Ionic interaction with TGFBR2 Asp⁵⁵ with Arg⁹⁵ of TGM6-D3 (a) and Arg³⁹⁴ of TGF-β3 (b). TGFBR2 Glu⁷⁸ also has an ionic interaction with TGM6-D3 Arg³⁸, but it does not interact with TGF-β. Interaction of TGFBR2 Leu⁵⁰ and Ile⁷⁶ with the hydrophobic pocket on TGM6-D3 formed by Tyr⁹³, Ile⁷⁸, and Tyr⁸⁰ (c) and TGF-β3 formed by Tyr³⁹⁰, Val³⁹², and Trp³³⁰ (d). Ionic interaction with TGFBR2 Glu¹⁴² and Asp¹⁴¹ with Tyr⁸⁰ and Arg⁸² of TGM6-D3, respectively (e) and TGFBR2 Glu¹⁴² with Arg³²⁵ of TGF-β3 (f). In all panels, TGFBR2 is shaded lavender and sidechains of key interaction residues are shown. In panels (a), (c), and (e), TGM6 is shaded green, and, in panels (b), (d), and (f), TGF-β3 is shaded burnt orange. Structural data are available through the RCSB PDB under accession code 9E9G.

Fig. 8. TGM6 residues responsible for its high affinity for TGFBR2.

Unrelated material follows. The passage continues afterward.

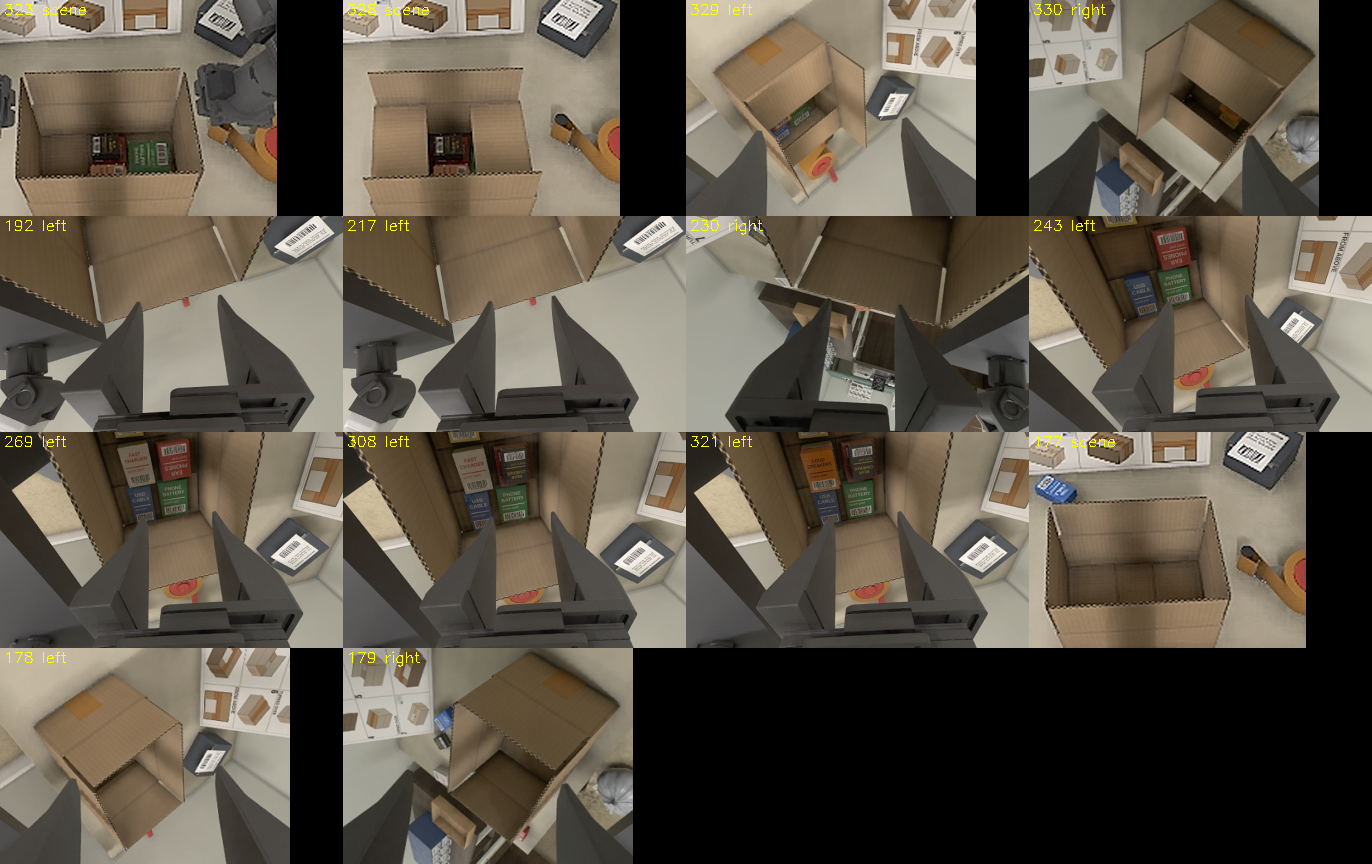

ITC fitted binding isotherms (top) and residuals (bottom) for titration of TGM6-D3 KSGT (a) or TGM1-D3 QRRG (b) into TGFBR2. Fitted binding isotherms are overlaid as two experiments shaded purple and blue. Inhibition of TGF-β1 signaling in MFB-F11 fibroblasts as detected by the conversion of p-nitrophenylphosphate by secreted alkaline phosphatase (c, d) or by pSMAD2 western blotting (e) by either TGM6 (c, e) or TGM6 KSGT (d, e). In the MFB-F11 assay, the cells were stimulated with 0, 40, or 200 pM TGF-β1 (blue, yellow, and orange symbols, respectively). Activation of TGF-β1 signaling in MFB-F11 fibroblasts as detected by the conversion of p-nitrophenylphosphate by secreted alkaline phosphatase (f, g) or by pSMAD2 western blotting (h, i) by either TGM1 or TGM1 QRRG (f, h) or by TGM1-D123 or TGM1-D123 QRRG (g, i). Data shown in (c, d, f, g) are mean and standard deviation of triplicate measurements from one experiment. Blots shown in (e, h, i) are from one experiment with α-tubulin serving as a loading control. Source data of (a, b) and (c, i) provided through Figshare [10.6084/m9.figshare.28179359] or the Source Data file associated with the article, respectively.